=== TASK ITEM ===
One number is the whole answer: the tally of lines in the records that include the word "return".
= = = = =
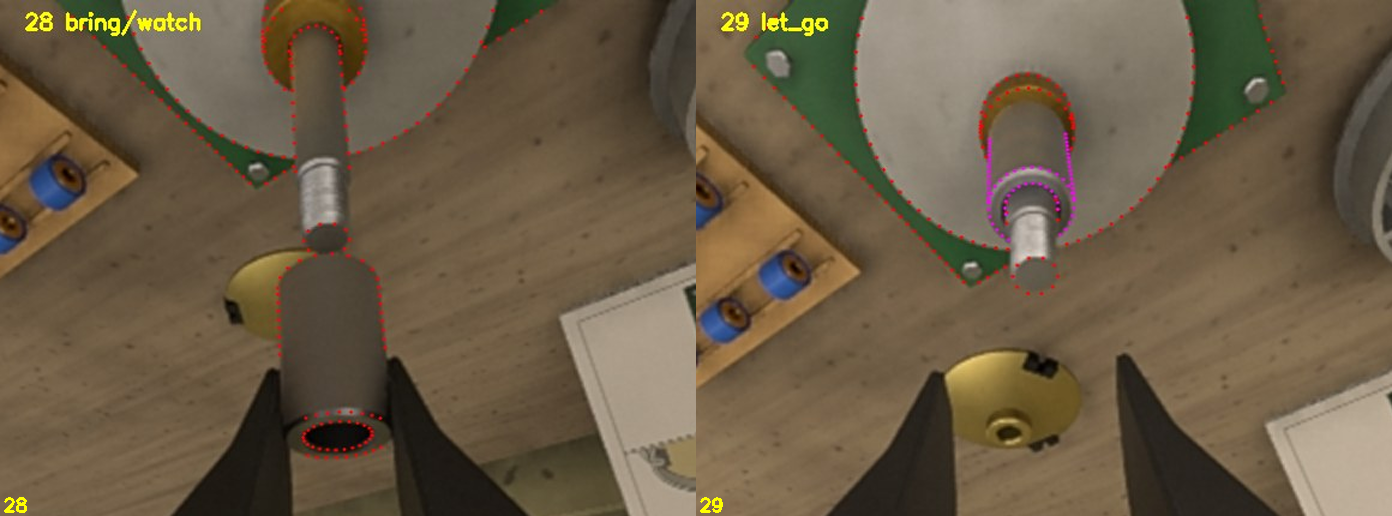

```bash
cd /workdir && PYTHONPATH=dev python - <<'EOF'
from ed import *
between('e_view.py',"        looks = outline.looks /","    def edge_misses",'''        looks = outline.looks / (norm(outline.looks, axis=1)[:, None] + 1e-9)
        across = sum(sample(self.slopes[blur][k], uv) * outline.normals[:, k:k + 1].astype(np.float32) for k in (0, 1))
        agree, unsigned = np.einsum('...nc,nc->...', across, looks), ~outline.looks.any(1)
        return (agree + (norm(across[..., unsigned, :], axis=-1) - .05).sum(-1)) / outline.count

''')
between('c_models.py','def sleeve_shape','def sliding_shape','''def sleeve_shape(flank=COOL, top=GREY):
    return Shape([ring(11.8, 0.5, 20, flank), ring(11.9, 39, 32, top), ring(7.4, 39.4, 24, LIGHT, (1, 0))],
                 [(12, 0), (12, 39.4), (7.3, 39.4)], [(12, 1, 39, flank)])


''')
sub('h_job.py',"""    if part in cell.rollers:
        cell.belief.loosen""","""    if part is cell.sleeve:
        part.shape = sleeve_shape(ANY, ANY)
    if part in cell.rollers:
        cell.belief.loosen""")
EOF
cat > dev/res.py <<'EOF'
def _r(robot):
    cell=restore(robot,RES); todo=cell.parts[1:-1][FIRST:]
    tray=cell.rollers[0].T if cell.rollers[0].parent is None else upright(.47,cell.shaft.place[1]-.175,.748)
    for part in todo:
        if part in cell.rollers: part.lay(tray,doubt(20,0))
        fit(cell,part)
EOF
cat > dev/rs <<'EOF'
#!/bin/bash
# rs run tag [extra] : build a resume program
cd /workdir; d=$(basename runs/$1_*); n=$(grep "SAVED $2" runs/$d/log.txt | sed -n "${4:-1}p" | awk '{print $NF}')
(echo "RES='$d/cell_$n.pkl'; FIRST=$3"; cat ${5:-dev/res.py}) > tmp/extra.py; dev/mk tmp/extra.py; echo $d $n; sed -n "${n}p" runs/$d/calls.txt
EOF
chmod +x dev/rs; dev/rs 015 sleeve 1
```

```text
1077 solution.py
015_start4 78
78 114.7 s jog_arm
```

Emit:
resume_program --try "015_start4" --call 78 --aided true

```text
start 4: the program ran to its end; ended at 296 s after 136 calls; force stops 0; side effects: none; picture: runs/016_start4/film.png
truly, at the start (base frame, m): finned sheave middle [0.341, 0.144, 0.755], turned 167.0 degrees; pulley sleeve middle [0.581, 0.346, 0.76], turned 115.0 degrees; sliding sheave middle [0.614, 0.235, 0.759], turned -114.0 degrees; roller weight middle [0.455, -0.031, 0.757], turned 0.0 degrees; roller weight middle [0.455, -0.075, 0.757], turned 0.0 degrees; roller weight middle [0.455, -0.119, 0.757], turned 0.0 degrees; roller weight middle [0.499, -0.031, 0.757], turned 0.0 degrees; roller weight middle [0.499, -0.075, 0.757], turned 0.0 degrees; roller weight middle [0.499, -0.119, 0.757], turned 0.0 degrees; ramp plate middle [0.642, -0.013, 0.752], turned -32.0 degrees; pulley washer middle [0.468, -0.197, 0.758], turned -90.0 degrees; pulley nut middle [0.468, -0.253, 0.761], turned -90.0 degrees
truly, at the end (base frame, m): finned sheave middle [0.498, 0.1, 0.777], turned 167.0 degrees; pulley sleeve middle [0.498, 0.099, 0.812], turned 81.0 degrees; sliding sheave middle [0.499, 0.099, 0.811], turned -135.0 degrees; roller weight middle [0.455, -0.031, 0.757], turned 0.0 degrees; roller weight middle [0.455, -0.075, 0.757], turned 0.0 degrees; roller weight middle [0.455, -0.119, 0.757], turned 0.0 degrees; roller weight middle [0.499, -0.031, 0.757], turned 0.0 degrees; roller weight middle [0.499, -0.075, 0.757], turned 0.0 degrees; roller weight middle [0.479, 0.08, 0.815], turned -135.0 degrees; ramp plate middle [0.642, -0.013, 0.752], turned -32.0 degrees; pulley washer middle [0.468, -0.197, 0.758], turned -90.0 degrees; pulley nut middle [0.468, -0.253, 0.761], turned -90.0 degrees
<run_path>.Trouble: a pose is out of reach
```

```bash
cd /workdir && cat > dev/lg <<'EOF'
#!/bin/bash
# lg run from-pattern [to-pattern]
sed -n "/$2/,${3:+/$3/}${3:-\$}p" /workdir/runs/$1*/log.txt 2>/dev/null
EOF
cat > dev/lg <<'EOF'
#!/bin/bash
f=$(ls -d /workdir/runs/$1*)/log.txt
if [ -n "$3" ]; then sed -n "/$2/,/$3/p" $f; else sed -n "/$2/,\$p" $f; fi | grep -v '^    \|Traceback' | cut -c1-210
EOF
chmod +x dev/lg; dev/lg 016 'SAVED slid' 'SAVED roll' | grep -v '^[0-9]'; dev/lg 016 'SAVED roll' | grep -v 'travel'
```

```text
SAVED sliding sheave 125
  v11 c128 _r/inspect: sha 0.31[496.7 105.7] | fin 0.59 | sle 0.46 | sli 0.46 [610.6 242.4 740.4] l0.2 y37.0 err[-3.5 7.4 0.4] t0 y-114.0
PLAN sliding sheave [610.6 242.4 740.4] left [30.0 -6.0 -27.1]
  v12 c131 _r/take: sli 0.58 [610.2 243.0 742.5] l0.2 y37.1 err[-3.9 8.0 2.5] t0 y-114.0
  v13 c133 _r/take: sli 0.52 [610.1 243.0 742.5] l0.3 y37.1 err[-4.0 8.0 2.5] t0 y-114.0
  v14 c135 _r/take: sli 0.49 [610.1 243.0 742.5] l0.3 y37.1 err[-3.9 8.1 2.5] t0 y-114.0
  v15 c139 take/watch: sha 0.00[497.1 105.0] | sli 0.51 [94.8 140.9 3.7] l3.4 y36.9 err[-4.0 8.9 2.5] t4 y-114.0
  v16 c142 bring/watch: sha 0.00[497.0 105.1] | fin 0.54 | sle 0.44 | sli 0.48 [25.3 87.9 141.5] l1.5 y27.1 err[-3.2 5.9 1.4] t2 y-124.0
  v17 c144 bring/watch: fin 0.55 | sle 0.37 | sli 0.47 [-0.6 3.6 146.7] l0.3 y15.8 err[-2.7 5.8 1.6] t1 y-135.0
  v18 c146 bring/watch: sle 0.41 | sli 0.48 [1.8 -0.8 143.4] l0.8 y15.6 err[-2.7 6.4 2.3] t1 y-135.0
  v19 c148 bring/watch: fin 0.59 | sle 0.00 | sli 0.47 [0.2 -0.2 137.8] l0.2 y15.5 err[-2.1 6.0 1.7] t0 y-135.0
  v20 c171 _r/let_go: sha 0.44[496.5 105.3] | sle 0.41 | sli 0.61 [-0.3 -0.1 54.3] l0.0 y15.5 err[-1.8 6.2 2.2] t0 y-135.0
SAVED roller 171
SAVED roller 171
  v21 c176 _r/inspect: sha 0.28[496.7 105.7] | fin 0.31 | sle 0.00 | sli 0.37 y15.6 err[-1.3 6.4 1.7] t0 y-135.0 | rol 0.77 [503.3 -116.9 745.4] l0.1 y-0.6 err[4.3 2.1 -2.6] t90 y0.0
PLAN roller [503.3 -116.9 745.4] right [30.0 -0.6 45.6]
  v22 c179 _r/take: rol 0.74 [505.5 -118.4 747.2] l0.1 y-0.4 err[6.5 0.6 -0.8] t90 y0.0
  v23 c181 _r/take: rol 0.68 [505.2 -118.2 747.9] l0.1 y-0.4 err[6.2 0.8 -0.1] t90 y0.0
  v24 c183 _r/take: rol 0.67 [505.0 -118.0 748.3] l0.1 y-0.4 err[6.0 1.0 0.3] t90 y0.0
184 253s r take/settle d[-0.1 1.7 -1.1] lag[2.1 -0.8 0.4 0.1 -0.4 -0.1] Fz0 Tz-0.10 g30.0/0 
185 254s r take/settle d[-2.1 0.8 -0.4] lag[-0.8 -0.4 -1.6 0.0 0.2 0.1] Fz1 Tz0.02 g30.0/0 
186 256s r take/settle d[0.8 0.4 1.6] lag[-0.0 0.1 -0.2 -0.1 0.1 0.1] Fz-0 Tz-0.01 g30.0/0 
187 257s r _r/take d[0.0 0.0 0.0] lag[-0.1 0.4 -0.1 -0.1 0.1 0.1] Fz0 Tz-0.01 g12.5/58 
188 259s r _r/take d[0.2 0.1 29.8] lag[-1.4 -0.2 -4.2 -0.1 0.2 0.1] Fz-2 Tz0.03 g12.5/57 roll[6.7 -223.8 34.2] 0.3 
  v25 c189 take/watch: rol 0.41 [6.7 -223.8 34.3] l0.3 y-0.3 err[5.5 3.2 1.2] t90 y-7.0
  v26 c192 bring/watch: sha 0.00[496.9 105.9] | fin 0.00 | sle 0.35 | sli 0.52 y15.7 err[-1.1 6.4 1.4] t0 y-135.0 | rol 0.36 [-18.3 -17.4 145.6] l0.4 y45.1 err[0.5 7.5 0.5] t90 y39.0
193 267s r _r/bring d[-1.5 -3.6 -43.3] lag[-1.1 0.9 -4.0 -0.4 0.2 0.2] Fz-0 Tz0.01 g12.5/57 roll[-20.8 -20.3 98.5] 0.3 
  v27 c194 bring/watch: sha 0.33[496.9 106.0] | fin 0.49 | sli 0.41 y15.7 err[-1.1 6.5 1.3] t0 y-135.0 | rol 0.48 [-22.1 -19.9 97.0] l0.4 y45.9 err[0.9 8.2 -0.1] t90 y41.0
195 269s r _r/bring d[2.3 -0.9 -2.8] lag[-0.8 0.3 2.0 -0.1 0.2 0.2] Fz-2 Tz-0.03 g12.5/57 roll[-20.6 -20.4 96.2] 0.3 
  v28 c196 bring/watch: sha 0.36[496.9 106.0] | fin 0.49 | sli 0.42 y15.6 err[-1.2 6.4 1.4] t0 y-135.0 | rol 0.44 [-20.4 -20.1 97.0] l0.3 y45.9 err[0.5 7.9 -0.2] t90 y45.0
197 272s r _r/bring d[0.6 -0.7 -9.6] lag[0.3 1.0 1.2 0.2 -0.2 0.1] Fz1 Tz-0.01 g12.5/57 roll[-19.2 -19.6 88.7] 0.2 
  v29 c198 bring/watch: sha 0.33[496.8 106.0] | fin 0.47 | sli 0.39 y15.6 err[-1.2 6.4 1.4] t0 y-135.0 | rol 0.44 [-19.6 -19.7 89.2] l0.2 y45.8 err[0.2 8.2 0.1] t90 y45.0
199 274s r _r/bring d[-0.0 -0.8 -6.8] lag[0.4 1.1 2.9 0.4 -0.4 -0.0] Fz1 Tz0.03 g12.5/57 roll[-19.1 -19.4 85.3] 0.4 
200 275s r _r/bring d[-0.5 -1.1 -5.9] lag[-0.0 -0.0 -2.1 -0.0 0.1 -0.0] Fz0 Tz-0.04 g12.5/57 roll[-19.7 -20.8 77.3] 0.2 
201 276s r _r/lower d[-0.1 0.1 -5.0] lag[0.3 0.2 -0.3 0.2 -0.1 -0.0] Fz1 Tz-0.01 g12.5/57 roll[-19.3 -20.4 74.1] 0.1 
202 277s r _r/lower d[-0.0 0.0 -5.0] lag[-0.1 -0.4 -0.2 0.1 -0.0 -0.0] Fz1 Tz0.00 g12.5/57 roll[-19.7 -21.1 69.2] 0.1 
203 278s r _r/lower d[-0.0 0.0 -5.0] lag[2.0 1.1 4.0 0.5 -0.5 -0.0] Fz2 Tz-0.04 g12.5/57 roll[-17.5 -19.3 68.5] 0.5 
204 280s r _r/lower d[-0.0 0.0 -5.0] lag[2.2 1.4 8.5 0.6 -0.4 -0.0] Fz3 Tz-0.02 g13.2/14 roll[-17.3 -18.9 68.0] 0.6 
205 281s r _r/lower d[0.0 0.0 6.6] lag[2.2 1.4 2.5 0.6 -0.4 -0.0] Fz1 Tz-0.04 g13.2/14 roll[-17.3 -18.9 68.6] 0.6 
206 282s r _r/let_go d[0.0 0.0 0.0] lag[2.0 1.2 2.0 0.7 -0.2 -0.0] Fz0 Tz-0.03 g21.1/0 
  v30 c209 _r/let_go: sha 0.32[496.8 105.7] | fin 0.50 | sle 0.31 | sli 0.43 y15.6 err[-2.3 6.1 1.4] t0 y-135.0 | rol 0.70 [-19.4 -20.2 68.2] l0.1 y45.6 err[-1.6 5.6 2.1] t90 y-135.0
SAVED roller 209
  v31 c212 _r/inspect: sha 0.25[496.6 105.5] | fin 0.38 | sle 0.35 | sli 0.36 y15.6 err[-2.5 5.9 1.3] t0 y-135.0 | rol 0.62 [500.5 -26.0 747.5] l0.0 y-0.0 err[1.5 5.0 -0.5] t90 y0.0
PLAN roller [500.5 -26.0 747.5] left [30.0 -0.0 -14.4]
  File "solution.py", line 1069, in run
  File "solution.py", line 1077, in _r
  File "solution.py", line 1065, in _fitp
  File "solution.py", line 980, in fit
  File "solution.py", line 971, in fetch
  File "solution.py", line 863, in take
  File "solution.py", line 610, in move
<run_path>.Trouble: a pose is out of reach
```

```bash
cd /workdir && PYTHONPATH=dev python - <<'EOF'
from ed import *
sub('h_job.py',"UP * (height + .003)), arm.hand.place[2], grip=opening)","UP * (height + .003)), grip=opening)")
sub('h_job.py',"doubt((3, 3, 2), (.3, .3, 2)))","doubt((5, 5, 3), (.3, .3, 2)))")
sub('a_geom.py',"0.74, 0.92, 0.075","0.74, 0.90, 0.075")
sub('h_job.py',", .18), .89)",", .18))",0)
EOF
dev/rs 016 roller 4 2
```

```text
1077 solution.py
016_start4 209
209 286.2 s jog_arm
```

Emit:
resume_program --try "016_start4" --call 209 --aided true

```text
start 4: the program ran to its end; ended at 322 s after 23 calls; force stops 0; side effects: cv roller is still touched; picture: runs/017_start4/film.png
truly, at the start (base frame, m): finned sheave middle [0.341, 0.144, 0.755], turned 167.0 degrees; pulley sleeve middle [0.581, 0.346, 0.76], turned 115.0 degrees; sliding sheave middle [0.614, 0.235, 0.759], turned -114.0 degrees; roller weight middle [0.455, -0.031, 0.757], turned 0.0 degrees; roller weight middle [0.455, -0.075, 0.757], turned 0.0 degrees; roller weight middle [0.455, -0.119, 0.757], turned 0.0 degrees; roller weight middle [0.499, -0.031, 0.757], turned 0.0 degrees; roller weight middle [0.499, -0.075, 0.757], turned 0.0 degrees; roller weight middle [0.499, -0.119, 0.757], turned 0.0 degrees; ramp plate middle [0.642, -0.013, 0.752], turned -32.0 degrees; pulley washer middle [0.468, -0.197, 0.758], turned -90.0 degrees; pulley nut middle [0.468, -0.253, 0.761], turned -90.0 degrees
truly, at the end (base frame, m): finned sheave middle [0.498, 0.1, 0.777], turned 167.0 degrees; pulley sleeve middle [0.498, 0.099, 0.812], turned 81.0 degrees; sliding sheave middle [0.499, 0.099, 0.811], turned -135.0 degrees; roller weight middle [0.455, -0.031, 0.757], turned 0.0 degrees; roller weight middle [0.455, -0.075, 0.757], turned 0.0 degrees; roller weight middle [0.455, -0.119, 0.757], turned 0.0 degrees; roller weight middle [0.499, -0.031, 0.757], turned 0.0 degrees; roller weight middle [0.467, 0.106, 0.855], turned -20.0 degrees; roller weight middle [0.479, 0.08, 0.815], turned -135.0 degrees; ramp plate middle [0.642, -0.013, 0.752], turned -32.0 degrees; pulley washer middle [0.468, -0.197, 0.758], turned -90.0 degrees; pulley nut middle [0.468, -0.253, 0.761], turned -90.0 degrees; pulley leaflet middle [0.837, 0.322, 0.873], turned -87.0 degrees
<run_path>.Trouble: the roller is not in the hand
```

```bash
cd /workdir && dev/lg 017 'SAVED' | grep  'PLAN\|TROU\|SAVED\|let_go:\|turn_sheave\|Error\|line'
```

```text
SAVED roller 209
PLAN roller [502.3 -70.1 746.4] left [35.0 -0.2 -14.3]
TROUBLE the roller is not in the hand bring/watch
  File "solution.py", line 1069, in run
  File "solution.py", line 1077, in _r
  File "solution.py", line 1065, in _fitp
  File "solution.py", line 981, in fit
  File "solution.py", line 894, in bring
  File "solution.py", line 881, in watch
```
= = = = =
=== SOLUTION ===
2